In June 2004, Focus Property Group and seven homebuilders paid $557 million — more than double the appraised value — at a federal auction for the land on which Inspirada is being built. The next year Focus and eight builders paid $510 million for 1,710 acres in Kyle Canyon. The company also owns Mountain’s Edge.
In September, Focus Property hosted a grand opening for Inspirada with hot dogs and entertainment, showing off the new parks, the pools and the homes lining the streets.
Two months later Station Casinos paid $71 million for 45 acres in the community, but it has not announced building plans.
Market analysts said the sale showed Focus needed a quick infusion of cash. “We are doing fine,” Focus Chairman John Ritter told the Sun’s sister publication, In Business, in November. “We’ve got money in the bank. We are completely healthy and never missed a payment.”
Less than four months later, it did, missing an interest payment on its remaining $330 million Inspirada debt on Feb. 1.
“Focus Property Group remains financially viable and will continue its operations while seeking to strengthen its liquidity,” Ritter said in a statement after the missed payment.
Ritter and other representatives of the Inspirada development group did not respond to requests for interviews for this story.
About 200 homes, ranging from 1,300 square feet to 4,000 square feet and priced from $240,000 to $600,000, have been sold in Inspirada’s first phase. But it is unclear how many people actually live in the community, because some of the houses sold to date are second homes or hoped-for rental properties.
Some in the first wave of residents were drawn by the promise of a real community, one where neighbors interact with one another and the parks are filled with young families.
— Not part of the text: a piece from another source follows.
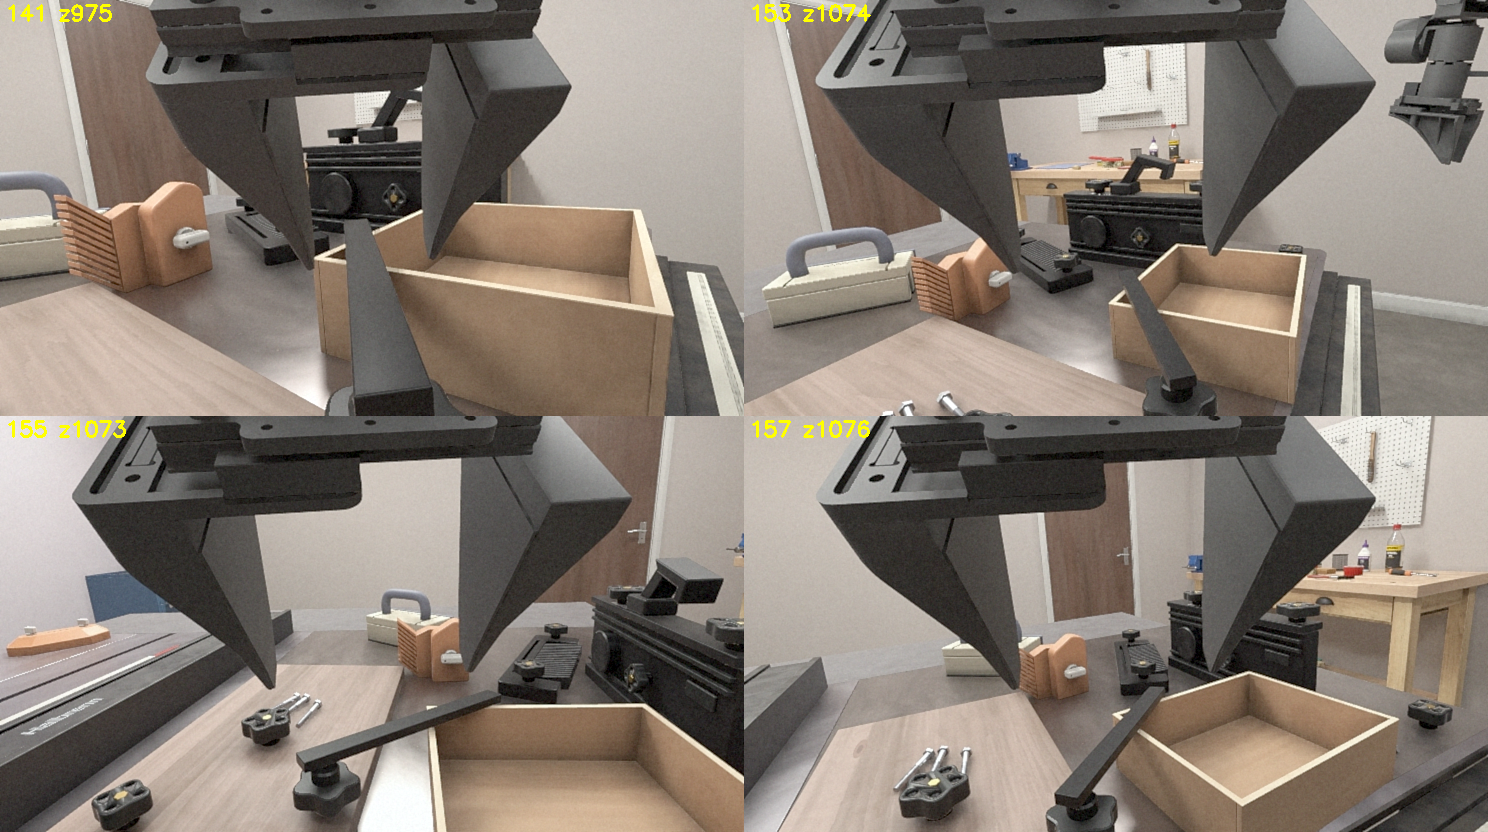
The development will have five school sites, a fire station and a 300-acre town center with restaurants, grocery stores, offices and retail space.
“It felt inspired,” said Lacey Hawk, who moved in at the end of last year after living for nearly two years in Southern Highlands and meeting no neighbors. “It was the old style of people getting together. I thought this was going to be different.”
She had seen the advertisements.
“Imagine a community that reflects your spirit,” a TV ad says, showing a young woman walking from her home to a coffee shop, a school and a flower stand, then meeting her husband and child at a park.
There’s no telling, though, when such Norman Rockwellesque images may become reality.
Construction of the first phase of residences is continuing. The parks and pools in that section have been completed. The next planned step is another section of residences, to be followed by commercial building in the third phase.
Although Hawk, like others, expects the market will turn around, she and several neighbors said the values of their homes have plummeted by about $100,000.
Troubling as that is, Hawk is more concerned about the community HOA.
She didn’t expect such trivial matters as the color of her blinds to be regulated, because the community was supposed to reflect her spirit.
She’s currently battling the board about the future of a stone angel on her porch. The 1,500-pound angel blends in with the beige neighborhood. But HOA leaders — none of whom lives in Inspirada — say it must be moved.
The Imberts are upset that the retail space near the pool is still empty and that the pool itself did not open until recently.
For the moment, though, the neighbors are making the best of it. It’s only a couple of miles to Eastern Avenue, where they can shop till they drop. They have made some friends in the community, even though in some cases the bonding was born of disillusionment. And though the parks are mostly empty, they are well-maintained.
The residents hope the future turns out the way it’s still being promised at the information center.
Resident Cynthia McCarty, for example, hopes to be able to make that walk to the grocery store sometime in the next decade.
“We’re out here in a strange holding pattern,” she said.